I'm coming at this from the angle of first-person narrations. I don't really know how it applies to your third-person affairs. To be honest, that third-person stuff is like witchcraft to me. Telling the story through a character I can do, but tell the story yourself, talking about a bunch of people who don't exist? That's just weird. Third-person guys, I salute thee. (But I also fear you and your mysterious ways. So don't wave that necklace of shrunken heads anywhere near me, OK?)
I hope Jensen Button can pull it off and become world champion. I know he's a rich, pampered playboy type, but fuck it, the world needs those kind of guys. And it needs the kind of characters I can get along with.
Wednesday, June 10, 2009
I am Rock 'n Roll
Not only that, but INDIE rock 'n roll. That's how it feels to see my name mentioned on the Rough Trade website. We are talking biker jacket, spiky hair, syringe... the works. While it lasts, anyway.

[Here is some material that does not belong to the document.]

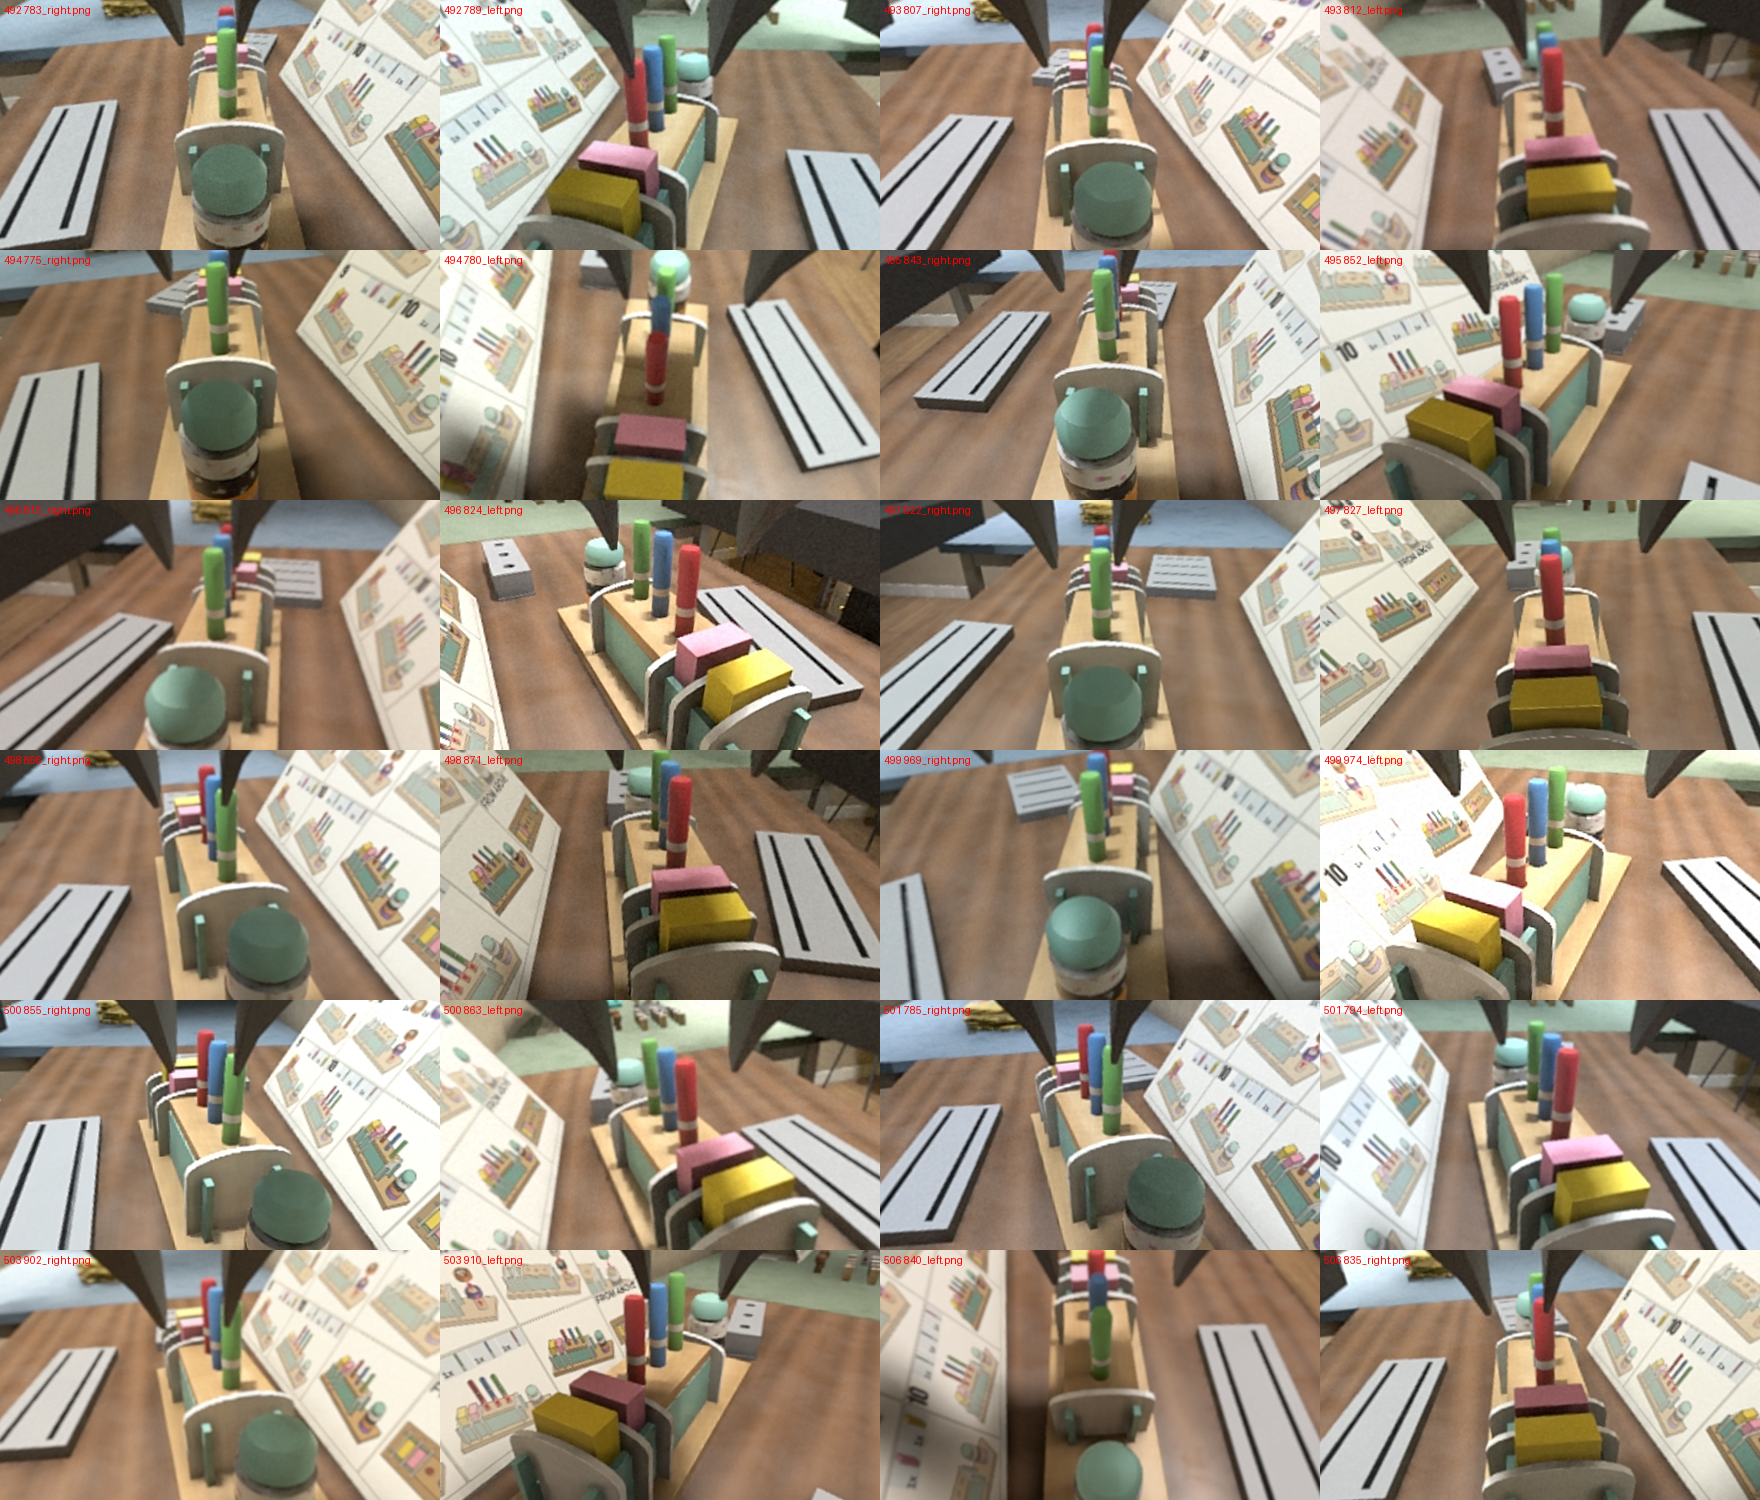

Erm, I think it's worn off now. Where's my woolly jumper?
Sunday, June 07, 2009
Hey sexy
Thanks a lot, "sexy" from Taipai (AKA 125-233-76-253.dynamic.hinet.net) for hitting a bunch of my blog posts with comments in what I can only assume is Taiwanese. I'm sure you're a fan of Royston Blake and the Mangel books, and wanted to express your admiration. Really, I had no idea the books had made it as far as Taiwan. Thank you for your kind words.
Tuesday, June 02, 2009
Nice to be remembered
This from the Nerd of Noir:
Charlie Williams hasn't given us a book since 2006 when he wrapped up the Mangel Trilogy, one of the most fucked up and hilarious series in recent years. Stairway to Hell marks his triumphant return. It's got soul-swapping and David Bowie and Jimmy Page and...it sounds fucking insane is what I'm trying to say.I can't be the judge of that, but I think I did go a bit loco in the writing of it. I'm of the opinion that letting yourself go for a while is a good thing for a writer. But sooner or later you're going to have to take a bath. And make sure your novel hangs together. Possibly at the same time.
Also cool (and daunting) to be anticipated alongside Jason Starr, Megan Abbott, Anthony Neil Smith and Victor Gischler (check the link above). Big cheers to Peter AKA Nerd of Noir.